Замечание в скобках. Сегодня анализ текстов Лосева вообще сделался редкостью, поскольку в современной литературной иерархии (выстраиваемой, правда, в изданиях весьма крайних и людьми весьма молодыми) Лев Лосев стал — возможно, сам того не желая — каким-то заместителем Иосифа Бродского, не то чтобы наследником (диспропорция слишком наглядна), но каким-то, так сказать, ВрИО. Статусно Лосев действительно лучше всех годится на эту роль — эмигрировал в семидесятых, поныне не вернулся, в России бывает редко, наездами и, кажется, без особенной охоты; литературная репутация безупречна; пишет очень хорошие стихи. При всей любви автора этих строк, например, к Кенжееву (тоже проживающему по большей части за границей) видно, что Лосев попросту интересней, не говоря уж о чисто звуковой его силе, и поиск его проходит гораздо ближе к передовым рубежам отечественной поэзии, к ее форпостам. Так что в своем новом статусе классика (а некоторые глянцевые обозреватели производят Лосева даже в ранг “лучшего русского поэта современности”, от чего его самого, должно быть, воротит) Лосев буквально захлестывается потоком лести. Перед ним стараются выслужиться, памятуя о том, скольких малоодаренных авторов Бродский, по добродушию или равнодушию — скорей всего по чувству вины таланта перед бездарью — выручал то предисловием, то приглашением, то теплым университетским местечком. Потому-то Лосев, тоже университетский преподаватель, главный поэт русского зарубежья, выслушивает такое число заискивающих, монотонных похвал. Рискнем несколько порушить эту благость и заметить, что политические, например, стихи Лосева выдают какую-то даже не эстетическую, а и нравственную глухоту — и при всем при том полны самоочевидностей, газетных банальностей в худших традициях постперестроечной прессы: “Как всякий старый сталинист, был Чаушеску зол и туп. Хлестнул его свинцовый хлыст и превратил в холодный труп”. Ай как славно. Иронично. Порадуемся за свободный народ. “В избе неприютно, на улице грязно, подохли в пруду караси, все бабы сбесились — желают оргазма, а где его взять на Руси!” В иных газетах писали лучше. К сожалению, именно эти фельетонные обертоны, прокрадываясь в ностальгические стихи Лосева, портят всю картину — то упоминанием аэродромной колбасы, единственной на всю область, то очередными инвективами против антисемитов, хотя сколько-нибудь серьезного анализа пресловутого русско-еврейского вопроса мы у Лосева не найдем — и, может быть, слава Богу.

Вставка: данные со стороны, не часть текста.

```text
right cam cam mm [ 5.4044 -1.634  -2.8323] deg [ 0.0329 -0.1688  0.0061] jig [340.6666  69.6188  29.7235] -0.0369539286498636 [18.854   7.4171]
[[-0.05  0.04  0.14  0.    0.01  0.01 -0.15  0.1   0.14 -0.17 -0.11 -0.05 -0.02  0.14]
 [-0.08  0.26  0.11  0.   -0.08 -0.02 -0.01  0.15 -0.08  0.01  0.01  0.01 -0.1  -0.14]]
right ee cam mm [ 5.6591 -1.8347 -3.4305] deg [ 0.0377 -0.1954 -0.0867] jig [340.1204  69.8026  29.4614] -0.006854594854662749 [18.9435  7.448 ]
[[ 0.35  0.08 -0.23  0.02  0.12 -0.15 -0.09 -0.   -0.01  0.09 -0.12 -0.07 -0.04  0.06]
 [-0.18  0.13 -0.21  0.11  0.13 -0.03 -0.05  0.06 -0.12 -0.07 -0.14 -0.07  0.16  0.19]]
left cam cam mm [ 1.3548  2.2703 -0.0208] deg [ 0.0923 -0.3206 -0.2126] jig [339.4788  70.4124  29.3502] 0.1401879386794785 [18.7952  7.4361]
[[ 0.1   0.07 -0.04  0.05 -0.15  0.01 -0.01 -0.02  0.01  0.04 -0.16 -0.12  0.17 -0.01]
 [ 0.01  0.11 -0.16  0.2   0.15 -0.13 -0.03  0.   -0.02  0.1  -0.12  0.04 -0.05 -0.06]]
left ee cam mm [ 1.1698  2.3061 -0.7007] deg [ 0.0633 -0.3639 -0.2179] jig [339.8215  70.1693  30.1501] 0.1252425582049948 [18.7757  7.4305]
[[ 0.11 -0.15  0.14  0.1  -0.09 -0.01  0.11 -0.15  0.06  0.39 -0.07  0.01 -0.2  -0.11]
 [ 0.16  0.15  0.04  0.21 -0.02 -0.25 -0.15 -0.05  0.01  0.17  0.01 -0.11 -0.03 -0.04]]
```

Надо ли удивляться, что у поэта, который так мало уверен в собственном существовании и тем более в существовании внешнего мира, главная лирическая тема — любовь — тоже присутствует в каком-то очень редуцированном, особо стыдливом и целомудренном виде. Ее, собственно, почти и нету — то ли настолько сильна, то ли, напротив, настолько незначительна; хочется верить в первое. На всем шестисотстраничном пространстве “Собранного” лирическая героиня отсутствует полностью — или присутствует как участница диалога “Норковый ручей. Подражание Фросту”; но там любовная тема загнана в подтекст еще более глубокий, нежели у Фроста. У Лосева совершенно нету стихов о любви.
Остается метафизика, Бог — и тут Лосев на редкость откровенен, даже напорист, случаются у него прямые повторы. Лосев все время требует от себя (и очень хорошо, что не от Бога) веры. Ведет сам с собою предельно жесткий диалог на эту тему. И снова не договаривается ни до чего определенного: “Угоден ли Богу агностик, который не знает никак — пальто ли повесить на гвоздик иль толстого тела тюфяк?” (Сказано, по-моему, хорошо — прямо и безжалостно.) “└Возможно ли не веровать в бессмертие души, но все же слушать ангелов, посланников Господних?” Ждет отправленья пароход, а я стою на сходнях, и подо мной мелка вода и шумны камыши, и незнакомый бережок передо мной в тиши. └Ведь я могу сказать └ревю”, могу сказать └еврю” — так почему же я одно никак не говорю?” Туман, и все-таки тропа свое не прекращает гнуть. Пора куда-нибудь шагнуть — уже трубит труба”. Почему уж так непременно пора, почему собственный честный агностицизм не устраивает Лосева? То ли лета клонят к компромиссу, то ли со временем поэт обрел утешение в самой возможности вопрошания: “└Ты веришь, что дочь Иаира воскресла, и дали ей есть, и, вставши, поела девица? В благую ты веруешь весть?” — └Не знаю, все как-то двоится…” В ответах тоскливый сквозняк, но розовый воздух в вопросах. Цветет вопросительный знак, изогнут, как странничий посох””. Ну, пусть цветет. Не обязательно, в конце концов, верить в загробные воздаяния или иные приключения — для лирики достаточно ощущать Присутствие (без которого, как показывает опыт, всякое стихотворчество делается безнадежно плоским). Присутствие — вот оно, хотя радости не добавляет: “Он в халате белоснежном, в белом розовом венце, с выраженьем безнадежным на невидимом лице”. Невидимое, да; но безнадежность — различима.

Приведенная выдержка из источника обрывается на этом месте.